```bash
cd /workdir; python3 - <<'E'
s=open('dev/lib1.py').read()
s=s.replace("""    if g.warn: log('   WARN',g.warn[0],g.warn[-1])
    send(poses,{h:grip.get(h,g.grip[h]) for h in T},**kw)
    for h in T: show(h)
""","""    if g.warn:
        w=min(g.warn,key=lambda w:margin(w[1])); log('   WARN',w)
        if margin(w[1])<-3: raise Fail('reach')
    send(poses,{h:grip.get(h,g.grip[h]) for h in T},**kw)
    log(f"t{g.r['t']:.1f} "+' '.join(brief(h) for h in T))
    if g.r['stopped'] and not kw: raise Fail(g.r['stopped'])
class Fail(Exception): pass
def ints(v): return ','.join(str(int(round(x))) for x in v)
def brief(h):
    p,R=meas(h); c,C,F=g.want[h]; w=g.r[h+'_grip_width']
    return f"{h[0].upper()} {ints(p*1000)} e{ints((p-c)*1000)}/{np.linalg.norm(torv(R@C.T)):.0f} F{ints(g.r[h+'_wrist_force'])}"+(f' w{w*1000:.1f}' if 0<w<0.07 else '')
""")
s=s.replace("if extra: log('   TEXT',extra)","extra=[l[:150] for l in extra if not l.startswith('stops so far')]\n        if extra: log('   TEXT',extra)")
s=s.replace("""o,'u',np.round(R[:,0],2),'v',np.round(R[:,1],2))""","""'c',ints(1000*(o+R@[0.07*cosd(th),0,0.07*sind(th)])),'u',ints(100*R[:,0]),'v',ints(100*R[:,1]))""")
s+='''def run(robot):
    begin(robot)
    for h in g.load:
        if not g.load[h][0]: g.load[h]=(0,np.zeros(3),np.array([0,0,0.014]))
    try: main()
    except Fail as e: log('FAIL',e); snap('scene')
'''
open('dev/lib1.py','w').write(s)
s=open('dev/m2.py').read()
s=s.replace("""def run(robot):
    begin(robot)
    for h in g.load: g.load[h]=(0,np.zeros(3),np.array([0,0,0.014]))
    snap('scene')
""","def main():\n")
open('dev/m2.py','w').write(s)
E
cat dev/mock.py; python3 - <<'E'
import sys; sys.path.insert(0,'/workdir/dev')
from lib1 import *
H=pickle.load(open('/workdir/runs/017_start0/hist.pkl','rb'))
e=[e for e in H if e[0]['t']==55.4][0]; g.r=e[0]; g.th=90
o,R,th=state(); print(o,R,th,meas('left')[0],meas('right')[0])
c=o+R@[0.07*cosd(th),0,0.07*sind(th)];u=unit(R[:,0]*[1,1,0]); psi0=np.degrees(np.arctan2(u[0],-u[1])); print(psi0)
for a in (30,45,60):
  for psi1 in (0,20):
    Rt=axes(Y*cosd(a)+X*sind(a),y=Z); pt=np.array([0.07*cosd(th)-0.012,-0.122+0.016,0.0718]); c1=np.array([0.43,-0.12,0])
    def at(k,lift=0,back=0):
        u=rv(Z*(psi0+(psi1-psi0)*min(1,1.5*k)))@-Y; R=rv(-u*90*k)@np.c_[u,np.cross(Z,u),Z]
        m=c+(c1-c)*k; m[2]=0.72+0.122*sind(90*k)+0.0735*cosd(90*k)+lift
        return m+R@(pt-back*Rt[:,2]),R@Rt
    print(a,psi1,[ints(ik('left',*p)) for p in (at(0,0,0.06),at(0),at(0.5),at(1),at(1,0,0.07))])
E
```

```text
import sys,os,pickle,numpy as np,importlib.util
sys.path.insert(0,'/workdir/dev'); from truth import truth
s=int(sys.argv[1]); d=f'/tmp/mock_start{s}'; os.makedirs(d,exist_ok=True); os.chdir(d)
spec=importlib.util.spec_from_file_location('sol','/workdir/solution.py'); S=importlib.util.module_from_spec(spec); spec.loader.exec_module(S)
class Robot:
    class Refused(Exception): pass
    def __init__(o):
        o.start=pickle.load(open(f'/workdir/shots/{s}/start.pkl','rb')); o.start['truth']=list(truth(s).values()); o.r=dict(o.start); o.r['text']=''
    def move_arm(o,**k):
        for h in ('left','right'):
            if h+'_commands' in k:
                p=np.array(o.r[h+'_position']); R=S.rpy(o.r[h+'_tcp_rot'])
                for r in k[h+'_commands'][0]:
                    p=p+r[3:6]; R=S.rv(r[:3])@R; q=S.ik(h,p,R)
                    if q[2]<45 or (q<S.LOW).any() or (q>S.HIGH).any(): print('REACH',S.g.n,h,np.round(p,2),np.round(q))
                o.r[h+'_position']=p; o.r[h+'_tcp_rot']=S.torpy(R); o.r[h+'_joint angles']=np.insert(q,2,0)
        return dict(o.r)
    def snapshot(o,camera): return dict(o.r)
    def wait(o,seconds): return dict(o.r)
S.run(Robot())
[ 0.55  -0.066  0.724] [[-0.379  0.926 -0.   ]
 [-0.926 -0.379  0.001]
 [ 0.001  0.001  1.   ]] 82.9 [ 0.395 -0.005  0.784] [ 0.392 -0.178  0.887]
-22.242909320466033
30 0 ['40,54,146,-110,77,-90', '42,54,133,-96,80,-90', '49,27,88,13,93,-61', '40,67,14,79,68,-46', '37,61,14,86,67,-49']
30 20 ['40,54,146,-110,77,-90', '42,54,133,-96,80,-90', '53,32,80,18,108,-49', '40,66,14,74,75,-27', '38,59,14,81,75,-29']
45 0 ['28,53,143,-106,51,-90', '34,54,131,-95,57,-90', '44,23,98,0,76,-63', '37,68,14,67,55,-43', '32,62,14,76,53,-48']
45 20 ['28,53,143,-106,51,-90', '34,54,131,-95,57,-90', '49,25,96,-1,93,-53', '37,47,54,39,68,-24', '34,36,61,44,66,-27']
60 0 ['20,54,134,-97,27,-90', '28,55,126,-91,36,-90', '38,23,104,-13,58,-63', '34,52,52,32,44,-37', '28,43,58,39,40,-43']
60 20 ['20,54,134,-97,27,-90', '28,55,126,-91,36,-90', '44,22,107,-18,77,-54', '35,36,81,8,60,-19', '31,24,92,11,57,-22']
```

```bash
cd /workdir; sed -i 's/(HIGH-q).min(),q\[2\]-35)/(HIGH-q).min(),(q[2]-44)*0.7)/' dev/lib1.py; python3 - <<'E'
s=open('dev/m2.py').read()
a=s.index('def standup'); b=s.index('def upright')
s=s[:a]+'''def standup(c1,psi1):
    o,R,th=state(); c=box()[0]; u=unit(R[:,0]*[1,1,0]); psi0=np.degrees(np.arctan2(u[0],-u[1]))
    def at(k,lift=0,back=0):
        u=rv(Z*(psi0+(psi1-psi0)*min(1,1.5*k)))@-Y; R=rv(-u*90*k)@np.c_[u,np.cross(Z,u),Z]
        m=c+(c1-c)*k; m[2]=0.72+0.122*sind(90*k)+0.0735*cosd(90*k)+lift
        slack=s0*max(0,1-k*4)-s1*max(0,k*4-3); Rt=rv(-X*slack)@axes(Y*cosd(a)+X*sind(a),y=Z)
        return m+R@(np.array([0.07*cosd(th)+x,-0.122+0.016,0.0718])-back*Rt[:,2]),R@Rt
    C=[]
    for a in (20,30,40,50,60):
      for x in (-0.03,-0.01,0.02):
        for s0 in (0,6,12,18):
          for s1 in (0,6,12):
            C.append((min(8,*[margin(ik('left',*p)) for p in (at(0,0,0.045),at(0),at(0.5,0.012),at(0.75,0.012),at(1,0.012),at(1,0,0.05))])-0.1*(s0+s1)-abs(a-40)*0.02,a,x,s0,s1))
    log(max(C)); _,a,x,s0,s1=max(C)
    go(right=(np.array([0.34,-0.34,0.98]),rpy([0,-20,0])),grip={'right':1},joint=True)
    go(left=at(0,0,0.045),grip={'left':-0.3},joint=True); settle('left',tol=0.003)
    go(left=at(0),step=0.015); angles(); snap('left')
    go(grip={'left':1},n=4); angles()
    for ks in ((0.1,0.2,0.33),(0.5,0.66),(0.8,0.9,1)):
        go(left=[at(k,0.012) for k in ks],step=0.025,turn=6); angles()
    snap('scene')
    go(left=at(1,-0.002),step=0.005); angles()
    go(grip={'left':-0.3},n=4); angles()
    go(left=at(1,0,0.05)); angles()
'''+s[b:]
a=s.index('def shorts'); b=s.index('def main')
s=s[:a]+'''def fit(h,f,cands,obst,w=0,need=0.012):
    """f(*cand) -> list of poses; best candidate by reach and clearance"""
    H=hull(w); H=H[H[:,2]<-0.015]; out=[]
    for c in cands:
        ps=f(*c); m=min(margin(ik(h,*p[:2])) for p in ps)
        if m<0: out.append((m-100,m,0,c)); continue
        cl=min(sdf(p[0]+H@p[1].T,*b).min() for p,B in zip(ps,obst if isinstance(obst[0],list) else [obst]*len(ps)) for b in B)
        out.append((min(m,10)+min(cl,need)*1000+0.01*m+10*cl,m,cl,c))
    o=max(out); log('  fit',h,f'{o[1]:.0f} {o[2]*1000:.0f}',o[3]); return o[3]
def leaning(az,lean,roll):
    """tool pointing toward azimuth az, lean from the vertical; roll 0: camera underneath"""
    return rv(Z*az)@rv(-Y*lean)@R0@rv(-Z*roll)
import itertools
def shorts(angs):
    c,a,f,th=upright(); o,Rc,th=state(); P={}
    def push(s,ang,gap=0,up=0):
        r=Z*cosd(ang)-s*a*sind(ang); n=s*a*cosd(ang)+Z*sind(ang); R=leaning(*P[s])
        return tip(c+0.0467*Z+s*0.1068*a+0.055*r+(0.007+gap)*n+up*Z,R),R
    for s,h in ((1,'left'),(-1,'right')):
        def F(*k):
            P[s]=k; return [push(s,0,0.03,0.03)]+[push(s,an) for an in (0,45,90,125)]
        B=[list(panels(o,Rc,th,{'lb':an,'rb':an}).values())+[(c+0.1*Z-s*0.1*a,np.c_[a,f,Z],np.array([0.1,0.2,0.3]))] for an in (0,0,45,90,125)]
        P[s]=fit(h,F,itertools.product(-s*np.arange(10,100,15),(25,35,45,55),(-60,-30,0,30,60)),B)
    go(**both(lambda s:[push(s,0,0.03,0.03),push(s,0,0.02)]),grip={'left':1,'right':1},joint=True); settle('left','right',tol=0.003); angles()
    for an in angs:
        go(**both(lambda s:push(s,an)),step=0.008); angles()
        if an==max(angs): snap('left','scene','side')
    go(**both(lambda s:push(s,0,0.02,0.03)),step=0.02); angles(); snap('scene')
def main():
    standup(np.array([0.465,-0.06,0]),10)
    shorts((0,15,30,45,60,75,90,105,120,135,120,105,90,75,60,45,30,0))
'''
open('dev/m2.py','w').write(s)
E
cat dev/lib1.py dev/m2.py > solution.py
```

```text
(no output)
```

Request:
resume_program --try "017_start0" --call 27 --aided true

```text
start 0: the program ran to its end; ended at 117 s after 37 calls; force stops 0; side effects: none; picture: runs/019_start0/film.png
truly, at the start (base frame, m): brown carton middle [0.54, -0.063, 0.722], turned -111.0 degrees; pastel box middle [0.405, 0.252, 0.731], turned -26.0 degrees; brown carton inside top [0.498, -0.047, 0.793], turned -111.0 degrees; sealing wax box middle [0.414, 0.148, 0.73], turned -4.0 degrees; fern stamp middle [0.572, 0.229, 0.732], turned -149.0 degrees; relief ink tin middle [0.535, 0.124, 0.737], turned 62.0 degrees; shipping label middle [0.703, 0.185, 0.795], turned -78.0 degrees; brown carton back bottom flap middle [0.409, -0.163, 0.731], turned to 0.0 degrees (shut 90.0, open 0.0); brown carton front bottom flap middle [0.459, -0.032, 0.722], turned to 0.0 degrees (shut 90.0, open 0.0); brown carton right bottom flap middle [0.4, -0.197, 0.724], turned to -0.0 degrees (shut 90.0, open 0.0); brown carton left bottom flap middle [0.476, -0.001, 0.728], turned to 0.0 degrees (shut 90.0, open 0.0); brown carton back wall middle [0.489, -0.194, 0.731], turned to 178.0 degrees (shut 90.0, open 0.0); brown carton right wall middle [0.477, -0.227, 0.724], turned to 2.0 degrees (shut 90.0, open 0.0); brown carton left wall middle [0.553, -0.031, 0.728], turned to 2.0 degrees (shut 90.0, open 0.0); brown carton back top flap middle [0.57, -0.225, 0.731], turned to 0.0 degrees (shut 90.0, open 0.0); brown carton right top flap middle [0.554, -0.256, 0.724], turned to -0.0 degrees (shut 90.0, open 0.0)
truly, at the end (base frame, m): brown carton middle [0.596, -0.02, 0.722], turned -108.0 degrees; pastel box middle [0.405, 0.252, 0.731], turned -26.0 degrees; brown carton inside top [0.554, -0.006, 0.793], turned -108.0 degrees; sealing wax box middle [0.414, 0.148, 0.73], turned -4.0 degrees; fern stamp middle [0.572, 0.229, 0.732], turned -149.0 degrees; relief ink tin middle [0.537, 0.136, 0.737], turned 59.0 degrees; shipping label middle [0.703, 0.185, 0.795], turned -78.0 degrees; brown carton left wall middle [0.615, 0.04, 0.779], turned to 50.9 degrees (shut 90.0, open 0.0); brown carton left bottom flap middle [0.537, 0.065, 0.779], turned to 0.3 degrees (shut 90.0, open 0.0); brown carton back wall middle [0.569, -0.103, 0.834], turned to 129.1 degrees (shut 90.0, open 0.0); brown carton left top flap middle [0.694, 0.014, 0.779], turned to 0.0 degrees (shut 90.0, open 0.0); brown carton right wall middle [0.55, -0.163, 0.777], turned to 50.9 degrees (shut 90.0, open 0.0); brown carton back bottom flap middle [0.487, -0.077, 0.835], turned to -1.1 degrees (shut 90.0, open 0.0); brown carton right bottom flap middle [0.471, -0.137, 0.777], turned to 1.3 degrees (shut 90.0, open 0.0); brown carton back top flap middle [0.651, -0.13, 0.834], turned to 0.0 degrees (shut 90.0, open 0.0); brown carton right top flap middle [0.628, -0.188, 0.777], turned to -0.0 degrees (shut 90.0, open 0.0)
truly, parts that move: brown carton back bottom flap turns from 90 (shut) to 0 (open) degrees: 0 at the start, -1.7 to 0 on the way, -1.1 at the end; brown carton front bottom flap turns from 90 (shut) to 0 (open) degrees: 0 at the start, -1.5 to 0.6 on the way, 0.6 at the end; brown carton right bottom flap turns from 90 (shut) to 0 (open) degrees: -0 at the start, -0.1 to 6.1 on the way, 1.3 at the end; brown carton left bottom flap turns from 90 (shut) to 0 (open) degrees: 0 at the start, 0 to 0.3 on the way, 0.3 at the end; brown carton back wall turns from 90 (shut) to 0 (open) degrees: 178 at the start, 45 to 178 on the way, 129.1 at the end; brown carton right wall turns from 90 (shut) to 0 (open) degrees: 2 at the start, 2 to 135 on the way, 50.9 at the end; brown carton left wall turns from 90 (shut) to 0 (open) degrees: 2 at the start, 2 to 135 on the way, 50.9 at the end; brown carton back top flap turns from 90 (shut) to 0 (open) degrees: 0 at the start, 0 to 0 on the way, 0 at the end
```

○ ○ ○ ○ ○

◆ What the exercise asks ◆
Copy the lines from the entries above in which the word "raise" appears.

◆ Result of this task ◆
        if margin(w[1])<-3: raise Fail('reach')
    if g.r['stopped'] and not kw: raise Fail(g.r['stopped'])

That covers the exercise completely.